Their meal prepping filled the kitchen with homey noises and smells. Honey and onion and garlic and sesame. Salmon and rice. Miso and sugar.
Honestly, what was hotter than one of your mates chopping green onion with his sleeves rolled up, and your other mate sizzling garlic and butter on the stove?
Nothing. They were two sexy little sluts and I was more than happy to take in the show.
A mail pile sat a bit in front of me. Nosy me, I riffled through them. Bills. Coupons. Something business-y addressed to Amethyst Commons LLC. Promotional postcards.
My eyes snagged on one particular mailer with a red phoenix logo in the bottom corner.
Clinical Trials Now Open!
Enroll today, and help us discover a better tomorrow.
Eligible enrollees may be entitled to a stipend. Contact a Phoenix rep today for more information.
“Taryn?” Brea asked, voice quiet.
To the left of the text stood a woman, smiling and looking down at her baby belly, stroking it lovingly.
I felt my blood thrumming through my eyes and behind my ears. The paper was pulled slowly from my fingers, but I didn’t move. An arm wrapped around my shoulders. The scents around me changed from ripe and sweet to burnt and molding.
My heart pounded in my chest. Lights flickered at the edges of my vision, and my chest felt tight.
“They're restarting the project.” My voice was leaden. “It’s not over.”
I mentally went through the checklist of evidence we had. Hunting cam footage of the vans crashing through the gate, sounds of gunfire and struggle. Days later, right at the edge of one of the frames, the fucker dragging me back to the others.
Vikki’s documents from the first round of pregnancy trials. The connections she’d made to all the missing omegas. And everything she’d managed to pull from the Phoenix Lab servers before our hasty retreat.
All my medical test results and imaging. Graphs and charts that I couldn’t decipher but Brooks assured me added to the full picture.
Then there were the video files. I could only imagine what those revealed. Nova's, too.
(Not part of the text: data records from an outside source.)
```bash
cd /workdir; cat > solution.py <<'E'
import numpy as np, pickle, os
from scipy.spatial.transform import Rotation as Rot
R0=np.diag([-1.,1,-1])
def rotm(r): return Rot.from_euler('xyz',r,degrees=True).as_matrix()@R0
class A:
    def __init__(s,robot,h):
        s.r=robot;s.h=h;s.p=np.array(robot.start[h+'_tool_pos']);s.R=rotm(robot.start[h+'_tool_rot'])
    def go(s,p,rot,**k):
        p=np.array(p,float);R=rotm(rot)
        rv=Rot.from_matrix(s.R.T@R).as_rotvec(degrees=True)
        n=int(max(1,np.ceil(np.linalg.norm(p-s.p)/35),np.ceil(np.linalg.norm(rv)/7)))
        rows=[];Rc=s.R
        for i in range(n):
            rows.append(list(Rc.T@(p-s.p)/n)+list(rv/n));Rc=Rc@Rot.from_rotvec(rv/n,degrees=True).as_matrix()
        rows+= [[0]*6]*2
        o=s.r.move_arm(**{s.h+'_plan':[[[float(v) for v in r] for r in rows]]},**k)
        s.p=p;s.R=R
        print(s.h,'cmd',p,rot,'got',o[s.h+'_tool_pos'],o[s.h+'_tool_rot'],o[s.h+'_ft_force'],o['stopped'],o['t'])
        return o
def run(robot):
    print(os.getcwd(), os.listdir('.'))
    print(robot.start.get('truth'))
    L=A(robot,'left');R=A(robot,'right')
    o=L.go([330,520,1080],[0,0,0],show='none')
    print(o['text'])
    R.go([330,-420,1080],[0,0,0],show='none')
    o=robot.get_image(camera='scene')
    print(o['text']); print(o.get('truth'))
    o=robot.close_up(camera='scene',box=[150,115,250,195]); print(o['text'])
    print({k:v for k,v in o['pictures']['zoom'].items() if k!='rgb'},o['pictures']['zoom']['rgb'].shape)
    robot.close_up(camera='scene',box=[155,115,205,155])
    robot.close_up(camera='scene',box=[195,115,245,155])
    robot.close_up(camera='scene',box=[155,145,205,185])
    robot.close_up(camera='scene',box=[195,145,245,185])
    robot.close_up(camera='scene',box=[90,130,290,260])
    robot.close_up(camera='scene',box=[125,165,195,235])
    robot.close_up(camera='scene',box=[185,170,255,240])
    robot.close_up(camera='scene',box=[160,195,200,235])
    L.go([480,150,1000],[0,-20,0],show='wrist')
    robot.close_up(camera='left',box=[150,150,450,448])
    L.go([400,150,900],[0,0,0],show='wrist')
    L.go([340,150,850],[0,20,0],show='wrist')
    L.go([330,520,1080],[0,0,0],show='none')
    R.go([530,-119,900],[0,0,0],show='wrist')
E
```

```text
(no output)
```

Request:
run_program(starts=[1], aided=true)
I slammed my hands on the stone countertops before combing my fingers through my hair and leaning my forehead on my arms.
It wasn’t enough.
They’d bury it. Or they’d spin it.
Like they had the omegas they’d taken and discarded like trash. And who knew even what else.
How could we have a mountain of physical evidence, not to mention our own witness accounts, and still be so utterly empty-handed?
My lip wobbled. “They’re just going to keep doing this, and we can’t do a damn thing about it.” I looked up, meeting Lin’s concerned gaze. “But we have to do fucking something.”
It can’t have all been for nothing.
Even before exchanging bond bites with Lin, I’d been fairly sure he could read my mind.
Now that he had a direct pipeline to my rawest emotions, I may as well have had ticker tape scrolling across my forehead blaring FEELINGS OF INADEQUACY!
SURVIVOR’S GUILT IS A BITCH! RIGHTEOUS ANGER AT CASUAL INJUSTICE!
He cupped my cheek with his hand and placed a tender kiss on my forehead. “The fight’s not over yet, sweet omega,” he whispered against my skin. “Empires take time to build, but I promise you, they crumble much faster."